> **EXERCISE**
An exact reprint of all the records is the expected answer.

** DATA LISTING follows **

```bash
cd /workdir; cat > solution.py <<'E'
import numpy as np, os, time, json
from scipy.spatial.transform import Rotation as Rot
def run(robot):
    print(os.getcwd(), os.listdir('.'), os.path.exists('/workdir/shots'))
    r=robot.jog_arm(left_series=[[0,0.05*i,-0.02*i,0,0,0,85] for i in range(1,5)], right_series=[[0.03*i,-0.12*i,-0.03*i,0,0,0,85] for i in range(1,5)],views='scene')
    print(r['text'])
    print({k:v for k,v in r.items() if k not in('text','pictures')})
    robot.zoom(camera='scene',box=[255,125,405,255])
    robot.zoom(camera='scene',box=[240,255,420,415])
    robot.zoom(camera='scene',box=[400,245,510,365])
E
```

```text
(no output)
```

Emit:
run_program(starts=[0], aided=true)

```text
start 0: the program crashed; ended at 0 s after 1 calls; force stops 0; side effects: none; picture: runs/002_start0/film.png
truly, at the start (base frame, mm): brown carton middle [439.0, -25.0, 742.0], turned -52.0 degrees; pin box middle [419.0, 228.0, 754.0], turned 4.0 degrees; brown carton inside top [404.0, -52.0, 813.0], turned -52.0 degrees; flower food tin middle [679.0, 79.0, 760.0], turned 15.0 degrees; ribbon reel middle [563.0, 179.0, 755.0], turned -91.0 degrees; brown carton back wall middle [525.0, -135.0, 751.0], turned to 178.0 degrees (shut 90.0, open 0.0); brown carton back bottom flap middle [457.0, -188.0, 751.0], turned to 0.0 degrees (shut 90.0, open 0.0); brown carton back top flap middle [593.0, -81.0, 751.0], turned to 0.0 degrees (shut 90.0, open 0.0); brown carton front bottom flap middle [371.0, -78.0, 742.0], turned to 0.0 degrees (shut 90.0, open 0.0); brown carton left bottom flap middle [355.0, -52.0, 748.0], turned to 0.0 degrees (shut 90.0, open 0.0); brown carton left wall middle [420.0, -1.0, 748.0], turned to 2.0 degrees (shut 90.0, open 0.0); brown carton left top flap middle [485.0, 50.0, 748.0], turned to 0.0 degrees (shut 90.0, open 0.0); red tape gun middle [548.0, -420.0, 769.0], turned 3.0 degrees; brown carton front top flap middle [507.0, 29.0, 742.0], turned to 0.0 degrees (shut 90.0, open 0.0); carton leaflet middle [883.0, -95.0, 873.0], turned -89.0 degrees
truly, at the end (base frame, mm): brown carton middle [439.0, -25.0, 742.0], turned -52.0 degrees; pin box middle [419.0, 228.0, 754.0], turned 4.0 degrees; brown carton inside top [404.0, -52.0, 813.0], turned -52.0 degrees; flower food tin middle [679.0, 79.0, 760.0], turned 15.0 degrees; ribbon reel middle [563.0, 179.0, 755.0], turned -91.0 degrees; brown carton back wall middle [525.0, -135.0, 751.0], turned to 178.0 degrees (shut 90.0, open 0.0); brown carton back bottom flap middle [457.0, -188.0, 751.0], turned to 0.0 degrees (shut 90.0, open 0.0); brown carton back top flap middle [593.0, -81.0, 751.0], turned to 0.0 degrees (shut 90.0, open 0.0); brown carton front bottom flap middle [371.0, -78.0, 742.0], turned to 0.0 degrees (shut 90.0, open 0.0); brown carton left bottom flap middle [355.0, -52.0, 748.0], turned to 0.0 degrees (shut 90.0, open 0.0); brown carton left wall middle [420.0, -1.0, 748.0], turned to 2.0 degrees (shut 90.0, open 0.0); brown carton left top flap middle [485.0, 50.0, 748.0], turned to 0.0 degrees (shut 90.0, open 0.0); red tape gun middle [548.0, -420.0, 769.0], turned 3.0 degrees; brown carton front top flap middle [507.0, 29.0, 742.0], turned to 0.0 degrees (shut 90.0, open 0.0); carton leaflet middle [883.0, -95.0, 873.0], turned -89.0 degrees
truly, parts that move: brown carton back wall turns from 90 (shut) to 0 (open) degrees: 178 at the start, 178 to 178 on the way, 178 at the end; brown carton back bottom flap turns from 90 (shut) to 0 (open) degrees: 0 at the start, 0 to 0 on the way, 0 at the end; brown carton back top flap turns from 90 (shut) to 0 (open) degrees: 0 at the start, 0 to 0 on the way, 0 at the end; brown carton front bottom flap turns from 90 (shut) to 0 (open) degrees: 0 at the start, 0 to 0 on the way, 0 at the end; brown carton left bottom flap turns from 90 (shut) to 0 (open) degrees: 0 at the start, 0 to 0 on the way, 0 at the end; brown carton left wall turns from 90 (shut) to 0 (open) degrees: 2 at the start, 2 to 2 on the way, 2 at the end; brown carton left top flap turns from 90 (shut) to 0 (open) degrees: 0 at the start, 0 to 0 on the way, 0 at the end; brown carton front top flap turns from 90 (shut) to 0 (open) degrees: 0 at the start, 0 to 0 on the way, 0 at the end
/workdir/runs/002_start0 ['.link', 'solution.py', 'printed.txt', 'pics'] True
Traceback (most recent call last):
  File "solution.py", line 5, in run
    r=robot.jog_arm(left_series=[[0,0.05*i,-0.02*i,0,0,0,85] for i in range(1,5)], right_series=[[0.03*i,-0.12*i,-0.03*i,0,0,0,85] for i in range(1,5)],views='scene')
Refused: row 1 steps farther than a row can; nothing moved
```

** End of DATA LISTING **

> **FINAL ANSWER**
```bash
cd /workdir; cat > solution.py <<'E'
import numpy as np, os, time, json
from scipy.spatial.transform import Rotation as Rot
def run(robot):
    print(os.getcwd(), os.listdir('.'), os.path.exists('/workdir/shots'))
    r=robot.jog_arm(left_series=[[0,0.05*i,-0.02*i,0,0,0,85] for i in range(1,5)], right_series=[[0.03*i,-0.12*i,-0.03*i,0,0,0,85] for i in range(1,5)],views='scene')
    print(r['text'])
    print({k:v for k,v in r.items() if k not in('text','pictures')})
    robot.zoom(camera='scene',box=[255,125,405,255])
    robot.zoom(camera='scene',box=[240,255,420,415])
    robot.zoom(camera='scene',box=[400,245,510,365])
E
```

```text
(no output)
```

Emit:
run_program(starts=[0], aided=true)

```text
start 0: the program crashed; ended at 0 s after 1 calls; force stops 0; side effects: none; picture: runs/002_start0/film.png
truly, at the start (base frame, mm): brown carton middle [439.0, -25.0, 742.0], turned -52.0 degrees; pin box middle [419.0, 228.0, 754.0], turned 4.0 degrees; brown carton inside top [404.0, -52.0, 813.0], turned -52.0 degrees; flower food tin middle [679.0, 79.0, 760.0], turned 15.0 degrees; ribbon reel middle [563.0, 179.0, 755.0], turned -91.0 degrees; brown carton back wall middle [525.0, -135.0, 751.0], turned to 178.0 degrees (shut 90.0, open 0.0); brown carton back bottom flap middle [457.0, -188.0, 751.0], turned to 0.0 degrees (shut 90.0, open 0.0); brown carton back top flap middle [593.0, -81.0, 751.0], turned to 0.0 degrees (shut 90.0, open 0.0); brown carton front bottom flap middle [371.0, -78.0, 742.0], turned to 0.0 degrees (shut 90.0, open 0.0); brown carton left bottom flap middle [355.0, -52.0, 748.0], turned to 0.0 degrees (shut 90.0, open 0.0); brown carton left wall middle [420.0, -1.0, 748.0], turned to 2.0 degrees (shut 90.0, open 0.0); brown carton left top flap middle [485.0, 50.0, 748.0], turned to 0.0 degrees (shut 90.0, open 0.0); red tape gun middle [548.0, -420.0, 769.0], turned 3.0 degrees; brown carton front top flap middle [507.0, 29.0, 742.0], turned to 0.0 degrees (shut 90.0, open 0.0); carton leaflet middle [883.0, -95.0, 873.0], turned -89.0 degrees
truly, at the end (base frame, mm): brown carton middle [439.0, -25.0, 742.0], turned -52.0 degrees; pin box middle [419.0, 228.0, 754.0], turned 4.0 degrees; brown carton inside top [404.0, -52.0, 813.0], turned -52.0 degrees; flower food tin middle [679.0, 79.0, 760.0], turned 15.0 degrees; ribbon reel middle [563.0, 179.0, 755.0], turned -91.0 degrees; brown carton back wall middle [525.0, -135.0, 751.0], turned to 178.0 degrees (shut 90.0, open 0.0); brown carton back bottom flap middle [457.0, -188.0, 751.0], turned to 0.0 degrees (shut 90.0, open 0.0); brown carton back top flap middle [593.0, -81.0, 751.0], turned to 0.0 degrees (shut 90.0, open 0.0); brown carton front bottom flap middle [371.0, -78.0, 742.0], turned to 0.0 degrees (shut 90.0, open 0.0); brown carton left bottom flap middle [355.0, -52.0, 748.0], turned to 0.0 degrees (shut 90.0, open 0.0); brown carton left wall middle [420.0, -1.0, 748.0], turned to 2.0 degrees (shut 90.0, open 0.0); brown carton left top flap middle [485.0, 50.0, 748.0], turned to 0.0 degrees (shut 90.0, open 0.0); red tape gun middle [548.0, -420.0, 769.0], turned 3.0 degrees; brown carton front top flap middle [507.0, 29.0, 742.0], turned to 0.0 degrees (shut 90.0, open 0.0); carton leaflet middle [883.0, -95.0, 873.0], turned -89.0 degrees
truly, parts that move: brown carton back wall turns from 90 (shut) to 0 (open) degrees: 178 at the start, 178 to 178 on the way, 178 at the end; brown carton back bottom flap turns from 90 (shut) to 0 (open) degrees: 0 at the start, 0 to 0 on the way, 0 at the end; brown carton back top flap turns from 90 (shut) to 0 (open) degrees: 0 at the start, 0 to 0 on the way, 0 at the end; brown carton front bottom flap turns from 90 (shut) to 0 (open) degrees: 0 at the start, 0 to 0 on the way, 0 at the end; brown carton left bottom flap turns from 90 (shut) to 0 (open) degrees: 0 at the start, 0 to 0 on the way, 0 at the end; brown carton left wall turns from 90 (shut) to 0 (open) degrees: 2 at the start, 2 to 2 on the way, 2 at the end; brown carton left top flap turns from 90 (shut) to 0 (open) degrees: 0 at the start, 0 to 0 on the way, 0 at the end; brown carton front top flap turns from 90 (shut) to 0 (open) degrees: 0 at the start, 0 to 0 on the way, 0 at the end
/workdir/runs/002_start0 ['.link', 'solution.py', 'printed.txt', 'pics'] True
Traceback (most recent call last):
  File "solution.py", line 5, in run
    r=robot.jog_arm(left_series=[[0,0.05*i,-0.02*i,0,0,0,85] for i in range(1,5)], right_series=[[0.03*i,-0.12*i,-0.03*i,0,0,0,85] for i in range(1,5)],views='scene')
Refused: row 1 steps farther than a row can; nothing moved
```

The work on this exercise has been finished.